Comme l’ironie est contagieuse dans cette entreprise artistique, Adrien Missika s’est fait passer auprès des autorités pour un entomologiste intéressé par les papillons monarques, ces grands voyageurs qui migrent chaque année du Canada au Mexique, sautant d’une frontière à l’autre. Ce qui n’a pas empêché l’artiste d’être surveillé de près par les patrouilles des douanes US.
Bip Bip!
La pièce principale de l’exposition Amexica (contraction d’America et de Mexico) est donc une vidéo d’une vingtaine de minutes qui reprend la douzaine de tentatives de survol de part et d’autre de la grande barrière.
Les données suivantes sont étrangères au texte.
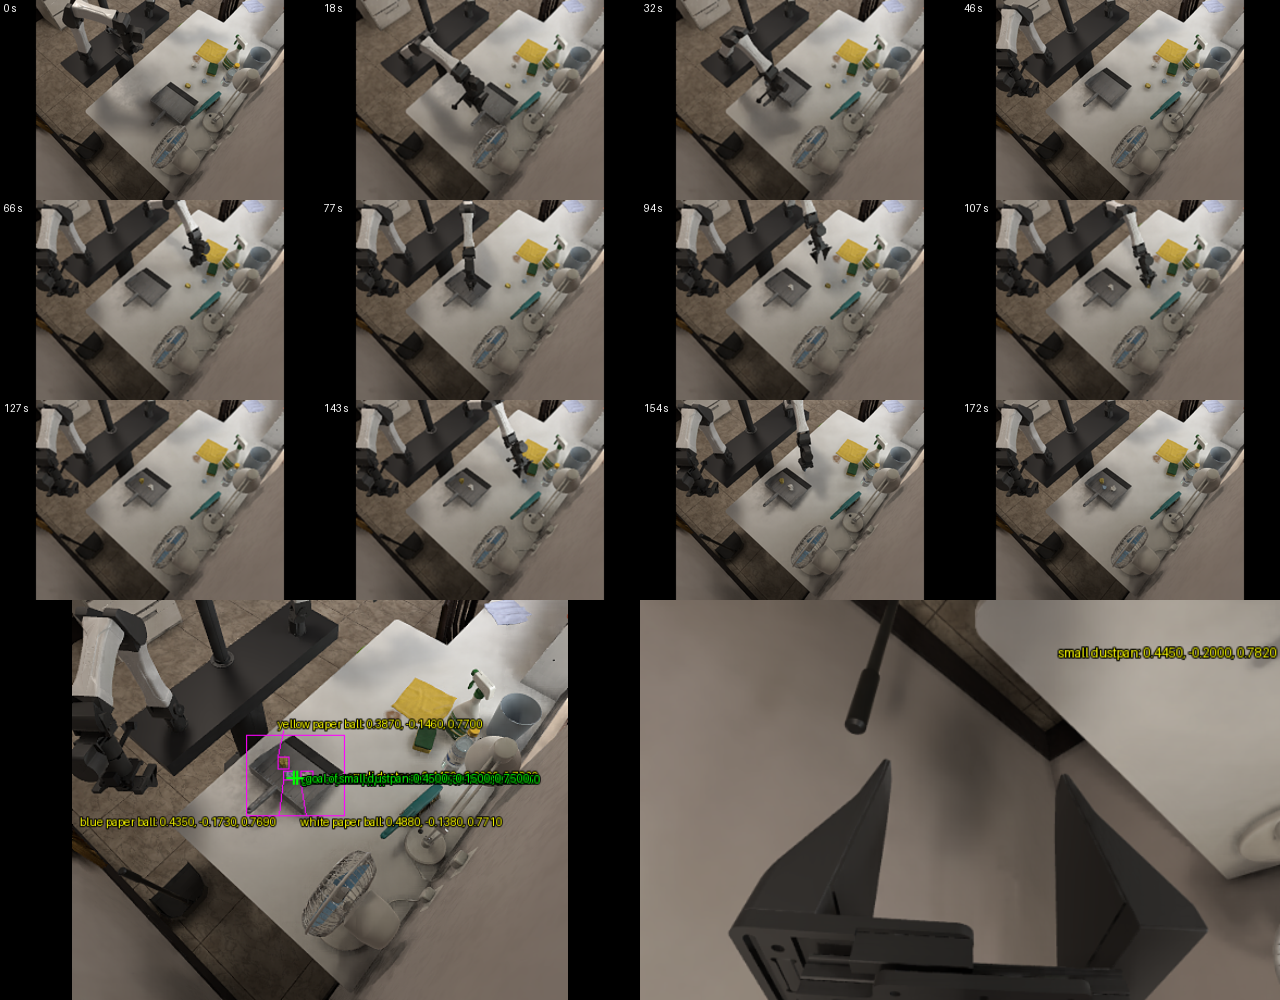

Dans As the coyote flies, le titre de la vidéo, chaque vol est localisé par ses coordonnées GPS, une indication objective qui va à l’encontre de la caméra subjective d’Adrien Missika. L’objectif mobile décolle brusquement du sol, se crashe à l’occasion, file comme un roadrunner (l’oiseau coureur), s’immobilise soudain, fait tourner son axe à 180 degrés, repart dans l’autre sens comme un bandit, observe le désert, les villes, les fleuves et les flics à cette étrange mi-hauteur, d’un œil neuf. La vidéo, projetée sur un bel écran suspendu, est envoûtée par une création sonore du musicien Victor Tricard.
Elle est complétée par une série de photos en noir et blanc de cactus saguaro, ces grandes cactées que l’on retrouve dans les films et dessins animés dont l’action se déroule dans le sud des Etats-Unis. La variété rare du cactus saguaro est implantée des côtés de la frontière. Comme ces plantes grasses peuvent vivre jusqu’à 150 ans, certaines d’entre elles ont poussé au Mexique avant de se retrouver aux Etats-Unis en raison du rachat en 1854 de territoires mexicains par son voisin du nord. Ou comment changer de pays sans même se déplacer. Ou faire référence au film Machete de Robert Rodriguez, dont l’héroïne rebelle mexicaine constate: «Nous n’avons pas traversé la frontière: c’est elle qui nous a traversés.»
A propos de machette, une autre vidéo montre Adrien Missika s’acharner sur un innocent agave, de ceux dont on fait la tequila et le mescal. Il coupe la grande fleur priapique de la plante, la mettant apparemment à mort alors qu’il lui sauve la vie. L’agave americana ne fleurit en effet qu’une fois, trépassant juste après. Or, lui couper son organe, c’est interrompre sa reproduction et lui donner un surcroît de vie qui peut aller jusqu’à trente ans.
Un livre-catalogue, dont le graphisme est assuré par Emmanuel Crivelli, lui aussi formé à l’ECAL, accompagne l’exposition. Il montre des centaines de photographies prises par Adrien Missika au cours de son périple le long de la frontière, jusqu’à la barrière qui s’avance dans l’océan Pacifique, comme un rostre menaçant. Le point de vue est ici horizontal, à vue d’homme et non de machine volante (à part quelques doubles pages au début de l’ouvrage). Avec un horizon le plus souvent barré par les grilles, barbelés, digues et parois qui s’érigent contre la libre circulation des personnes.